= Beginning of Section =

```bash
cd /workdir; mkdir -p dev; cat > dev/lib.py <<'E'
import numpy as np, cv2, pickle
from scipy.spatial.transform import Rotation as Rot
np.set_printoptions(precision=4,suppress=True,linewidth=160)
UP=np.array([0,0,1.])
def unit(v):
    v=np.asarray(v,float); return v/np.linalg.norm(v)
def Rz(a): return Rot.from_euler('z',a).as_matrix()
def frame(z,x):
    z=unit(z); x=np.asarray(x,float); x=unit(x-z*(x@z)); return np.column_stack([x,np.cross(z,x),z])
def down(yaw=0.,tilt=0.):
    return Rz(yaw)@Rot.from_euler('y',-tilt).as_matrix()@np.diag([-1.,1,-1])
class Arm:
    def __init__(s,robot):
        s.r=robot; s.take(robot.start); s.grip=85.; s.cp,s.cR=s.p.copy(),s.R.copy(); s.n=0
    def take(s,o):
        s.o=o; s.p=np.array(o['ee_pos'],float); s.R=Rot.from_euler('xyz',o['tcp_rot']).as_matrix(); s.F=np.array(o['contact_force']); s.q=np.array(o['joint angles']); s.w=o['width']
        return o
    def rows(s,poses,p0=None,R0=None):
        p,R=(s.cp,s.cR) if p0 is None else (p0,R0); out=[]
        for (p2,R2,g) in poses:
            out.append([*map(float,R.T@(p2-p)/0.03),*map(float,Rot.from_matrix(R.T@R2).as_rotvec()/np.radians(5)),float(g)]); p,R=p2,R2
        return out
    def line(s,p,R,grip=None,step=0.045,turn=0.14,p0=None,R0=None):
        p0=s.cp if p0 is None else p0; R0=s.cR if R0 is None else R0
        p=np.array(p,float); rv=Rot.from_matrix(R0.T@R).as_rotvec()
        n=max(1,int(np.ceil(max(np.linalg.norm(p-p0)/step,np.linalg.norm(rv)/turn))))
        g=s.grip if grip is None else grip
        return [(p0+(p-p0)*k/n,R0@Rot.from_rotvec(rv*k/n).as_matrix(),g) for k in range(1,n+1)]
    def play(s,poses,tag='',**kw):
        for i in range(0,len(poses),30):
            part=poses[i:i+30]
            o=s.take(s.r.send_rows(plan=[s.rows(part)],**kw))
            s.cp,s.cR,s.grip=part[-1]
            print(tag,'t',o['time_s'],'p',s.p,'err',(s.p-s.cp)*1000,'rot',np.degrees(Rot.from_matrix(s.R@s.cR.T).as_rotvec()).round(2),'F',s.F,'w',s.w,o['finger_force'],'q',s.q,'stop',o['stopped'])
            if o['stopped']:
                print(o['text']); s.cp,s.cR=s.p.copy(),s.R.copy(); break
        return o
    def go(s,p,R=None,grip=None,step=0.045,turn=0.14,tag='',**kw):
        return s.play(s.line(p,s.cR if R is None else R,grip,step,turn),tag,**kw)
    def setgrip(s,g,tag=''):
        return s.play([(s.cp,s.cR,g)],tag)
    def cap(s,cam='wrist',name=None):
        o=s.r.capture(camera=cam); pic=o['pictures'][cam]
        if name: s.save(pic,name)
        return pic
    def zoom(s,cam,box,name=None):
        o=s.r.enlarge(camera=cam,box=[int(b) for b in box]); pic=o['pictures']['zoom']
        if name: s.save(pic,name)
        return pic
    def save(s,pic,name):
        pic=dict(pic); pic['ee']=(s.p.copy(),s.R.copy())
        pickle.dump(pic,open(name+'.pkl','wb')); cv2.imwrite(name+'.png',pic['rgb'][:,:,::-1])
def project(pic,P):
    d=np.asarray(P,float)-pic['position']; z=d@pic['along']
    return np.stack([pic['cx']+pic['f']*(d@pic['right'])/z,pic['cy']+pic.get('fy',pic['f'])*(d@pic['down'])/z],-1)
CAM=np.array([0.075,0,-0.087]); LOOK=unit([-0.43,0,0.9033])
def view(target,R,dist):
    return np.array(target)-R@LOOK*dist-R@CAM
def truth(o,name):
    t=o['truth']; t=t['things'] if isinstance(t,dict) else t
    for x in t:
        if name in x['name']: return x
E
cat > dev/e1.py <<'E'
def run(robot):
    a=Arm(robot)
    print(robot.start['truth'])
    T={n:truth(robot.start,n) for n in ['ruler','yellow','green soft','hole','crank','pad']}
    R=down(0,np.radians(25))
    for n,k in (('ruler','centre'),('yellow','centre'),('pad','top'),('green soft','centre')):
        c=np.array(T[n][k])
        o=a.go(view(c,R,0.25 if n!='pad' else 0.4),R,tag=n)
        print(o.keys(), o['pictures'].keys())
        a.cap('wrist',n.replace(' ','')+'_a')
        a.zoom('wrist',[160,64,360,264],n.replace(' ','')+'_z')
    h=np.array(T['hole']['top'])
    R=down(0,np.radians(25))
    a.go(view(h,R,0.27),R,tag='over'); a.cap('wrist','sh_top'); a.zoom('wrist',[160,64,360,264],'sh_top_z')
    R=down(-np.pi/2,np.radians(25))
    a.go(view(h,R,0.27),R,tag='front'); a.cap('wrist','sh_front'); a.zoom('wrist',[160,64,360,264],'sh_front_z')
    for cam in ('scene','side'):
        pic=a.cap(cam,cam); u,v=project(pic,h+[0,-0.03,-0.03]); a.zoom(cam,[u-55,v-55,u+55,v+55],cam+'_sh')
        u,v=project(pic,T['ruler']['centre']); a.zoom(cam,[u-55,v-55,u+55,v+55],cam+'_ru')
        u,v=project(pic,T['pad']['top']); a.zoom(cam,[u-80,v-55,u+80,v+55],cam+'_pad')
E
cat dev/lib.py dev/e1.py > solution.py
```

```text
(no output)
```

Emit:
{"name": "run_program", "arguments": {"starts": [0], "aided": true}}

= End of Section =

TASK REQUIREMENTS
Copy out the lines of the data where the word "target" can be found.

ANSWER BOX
def view(target,R,dist):
    return np.array(target)-R@LOOK*dist-R@CAM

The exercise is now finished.